Over the past two weeks I’ve been talking a lot about the Super Bowl ads. I hosted a webinar with my colleague Derek Rucker, did television interviews on NBC, ABC, and Fox, and talked with radio stations from San Diego to Memphis to Boston.
As I’ve considered the ads, I’ve become more and more interested in Kia’s most unusual spot for its new large SUV, the Telluride.
The spot, as you might remember, focuses on a small, often over-looked Georgia town. It begins with a child’s voice explaining, “We are not famous. There are no stars in the sidewalk for us, no statues in our honor. We’re just a small Georgia town of complete unknowns…. Our movie stardom, our football careers, they never took off.”
You can watch it here.
The ad features scenes of a decaying rural mill town, then continues, “We are not known for who we are. We hope to be known for what we do. What we build. This thing we’ve assembled, it has chance to be remembered. No we are not famous, but we are incredible, and we make incredible things.” The visuals shift to Kia’s new Telluride SUV, then it closes with the line: “Give it everything.”

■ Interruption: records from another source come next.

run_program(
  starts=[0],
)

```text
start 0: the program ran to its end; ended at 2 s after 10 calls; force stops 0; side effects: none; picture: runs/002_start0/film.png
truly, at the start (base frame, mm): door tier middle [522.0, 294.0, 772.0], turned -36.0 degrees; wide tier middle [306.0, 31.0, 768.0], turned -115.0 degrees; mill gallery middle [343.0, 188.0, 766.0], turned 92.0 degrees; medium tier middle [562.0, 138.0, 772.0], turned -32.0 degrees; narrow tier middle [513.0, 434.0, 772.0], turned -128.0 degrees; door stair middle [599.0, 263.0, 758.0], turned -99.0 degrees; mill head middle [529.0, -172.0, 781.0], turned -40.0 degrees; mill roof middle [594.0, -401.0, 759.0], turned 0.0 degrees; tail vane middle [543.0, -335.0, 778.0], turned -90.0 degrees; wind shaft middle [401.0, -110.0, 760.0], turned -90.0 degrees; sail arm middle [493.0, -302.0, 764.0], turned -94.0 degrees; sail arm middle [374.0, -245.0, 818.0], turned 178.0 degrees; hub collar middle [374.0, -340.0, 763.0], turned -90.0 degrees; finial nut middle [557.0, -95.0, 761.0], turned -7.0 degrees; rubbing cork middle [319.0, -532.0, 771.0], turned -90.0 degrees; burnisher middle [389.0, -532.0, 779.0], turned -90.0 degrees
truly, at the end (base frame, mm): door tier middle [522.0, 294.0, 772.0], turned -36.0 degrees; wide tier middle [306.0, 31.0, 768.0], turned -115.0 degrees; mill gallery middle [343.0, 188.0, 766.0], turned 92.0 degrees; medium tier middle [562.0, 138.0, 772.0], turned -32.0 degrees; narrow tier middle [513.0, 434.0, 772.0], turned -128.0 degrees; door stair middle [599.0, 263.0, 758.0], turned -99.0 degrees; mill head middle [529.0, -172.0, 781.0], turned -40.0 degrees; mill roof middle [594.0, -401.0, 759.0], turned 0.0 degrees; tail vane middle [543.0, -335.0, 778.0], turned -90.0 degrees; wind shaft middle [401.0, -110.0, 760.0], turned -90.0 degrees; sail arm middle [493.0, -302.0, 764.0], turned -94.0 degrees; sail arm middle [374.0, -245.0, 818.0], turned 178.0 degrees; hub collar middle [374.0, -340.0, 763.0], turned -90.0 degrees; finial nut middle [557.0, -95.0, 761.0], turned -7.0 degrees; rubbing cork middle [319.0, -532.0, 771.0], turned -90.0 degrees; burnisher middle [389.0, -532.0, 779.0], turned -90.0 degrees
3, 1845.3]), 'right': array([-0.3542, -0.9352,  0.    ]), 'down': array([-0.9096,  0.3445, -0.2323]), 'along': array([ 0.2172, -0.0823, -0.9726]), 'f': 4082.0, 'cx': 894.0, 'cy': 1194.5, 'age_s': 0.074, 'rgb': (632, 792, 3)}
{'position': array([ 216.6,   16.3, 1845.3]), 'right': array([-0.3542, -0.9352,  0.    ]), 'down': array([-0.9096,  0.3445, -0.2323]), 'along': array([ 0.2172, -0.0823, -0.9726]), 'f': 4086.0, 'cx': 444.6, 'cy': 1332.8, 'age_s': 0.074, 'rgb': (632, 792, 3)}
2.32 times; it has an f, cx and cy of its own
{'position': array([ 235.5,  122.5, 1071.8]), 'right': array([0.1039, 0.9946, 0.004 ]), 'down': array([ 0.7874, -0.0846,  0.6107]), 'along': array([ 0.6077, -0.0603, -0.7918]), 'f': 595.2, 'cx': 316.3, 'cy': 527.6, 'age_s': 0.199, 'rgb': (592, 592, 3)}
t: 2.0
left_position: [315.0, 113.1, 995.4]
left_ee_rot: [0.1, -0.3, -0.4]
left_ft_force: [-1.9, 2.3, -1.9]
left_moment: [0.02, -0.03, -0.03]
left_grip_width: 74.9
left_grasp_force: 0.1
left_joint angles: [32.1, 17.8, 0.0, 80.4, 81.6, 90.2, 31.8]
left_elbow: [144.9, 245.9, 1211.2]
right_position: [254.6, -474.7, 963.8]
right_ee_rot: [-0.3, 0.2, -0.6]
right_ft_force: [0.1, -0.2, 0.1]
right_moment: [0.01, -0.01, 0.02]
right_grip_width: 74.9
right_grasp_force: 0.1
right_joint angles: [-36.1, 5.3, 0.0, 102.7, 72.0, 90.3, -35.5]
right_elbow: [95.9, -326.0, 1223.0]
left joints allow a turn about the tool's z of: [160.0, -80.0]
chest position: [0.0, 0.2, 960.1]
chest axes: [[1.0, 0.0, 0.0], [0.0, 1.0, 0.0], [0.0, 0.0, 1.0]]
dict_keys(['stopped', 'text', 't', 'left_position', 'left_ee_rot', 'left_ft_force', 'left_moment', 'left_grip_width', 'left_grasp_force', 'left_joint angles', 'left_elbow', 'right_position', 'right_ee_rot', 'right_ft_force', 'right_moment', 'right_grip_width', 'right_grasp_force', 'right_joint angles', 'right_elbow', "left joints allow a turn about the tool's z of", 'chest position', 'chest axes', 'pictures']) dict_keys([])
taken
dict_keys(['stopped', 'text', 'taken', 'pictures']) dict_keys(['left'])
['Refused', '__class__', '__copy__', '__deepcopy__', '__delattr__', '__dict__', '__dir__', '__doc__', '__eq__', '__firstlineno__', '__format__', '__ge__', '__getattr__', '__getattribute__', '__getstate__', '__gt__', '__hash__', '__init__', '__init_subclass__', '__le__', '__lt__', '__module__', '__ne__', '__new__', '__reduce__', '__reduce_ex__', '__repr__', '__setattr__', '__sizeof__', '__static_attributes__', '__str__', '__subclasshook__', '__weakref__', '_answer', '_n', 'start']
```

On first glance, the ad seems unusual, dark, even somewhat condescending. The spot makes a big deal of the fact that the town is full of unknowns, people who haven’t achieved their dreams.
How is this going to sell cars?
The more I consider the ad, however, the more I think Kia is tapping into an important insight, one that is at the core of our country’s challenges. There are two notable groups in the United States- the achievers and the mainstreamers. The achievers have good jobs and have done well. Over the past decade, their incomes have risen. They are, as Peggy Noonan observed in a Wall Street Journal editorial, the protected.
Most people aren’t in this group; they are mainstream individuals who haven’t seen this sort of progress. The economic boom has largely passed them by; incomes have stagnated even as inflation continues. They don’t win awards, go to benefit galas, or drive Teslas. They know this, and they also know that they are honest, hard-working people trying to raise a family in a tough time.
Sadly, the achievers tend to look down on the mainstream people, and the mainstream people can’t relate to the achievers. This disconnect partly explains why Donald Trump won and why the outcome surprised so many people.
Kia is tapping right into this insight with its Telluride spot. The ad speaks to the mainstream, in a tone that is empathetic and true. The core message: working people, the people who build the Telluride down in Georgia, are incredible. And they build an amazing car.
Kia knows the achievers aren’t likely to buy a Kia. So they don’t talk to them. Instead, Kia reaches mainstream people with a message that resonates.
Achievers likely don’t understand the message, but many mainstream people do. I was in Nashville last week doing a program for a group of roofing contractors, and showed them the spot. They completely understood the message. In the USA Today Ad Bowl, a bit of a popularity contest, people with lower incomes liked the ad more than people with higher incomes.
Great marketing comes from targeting and finding customer insights, and Kia’s Super Bowl ad does both.
I sent your e-mail to friends and family.
Here’s the response from our friends….
Estie
Jorge and I watched the add and were so dismayed by it. it basically says you’re only worth is what you do or make for a living. But we are “achievers” so clearly, this ad isn’t targeting us and the message isn’t meant for us. It’s stunning to me and Jorge that this ad resonated with the roofing contractors and the “mainstream”. Kia definitely knows its audience.
More importantly, we need to understand this group. They are the folks who elected Trump. If we don’t want to wind up with another 4 years of Trump, we need to find out what issues and messages appeal to them and then, as Democrats, shout those messages from the rooftops. Or truck tops.
my two cents.
Shera
Interesting ad and great explication, Tim.
I agree with the premise that achievers are unlikely to buy a Kia, which is why I don’t get is the choice of the name “Telluride”. Telluride is best known as a luxury ski resort town in Colorado where the median home price is north of $900k. Not exactly the kind of place that resonates with mainstreamers.
Agree – thought it was a good spot. They thankfully didn’t patronize or forget the product (If I remember correctly, some great product shots). Jack Daniel’s has done a similar spot and Kioti has a sort of similar spot now – – ‘we aren’t about the glamour; we’re comfortable with the dirt’ or something like that. As audiences increasingly polarize, there’s greater opportunity to take a position that may not have been previously possible.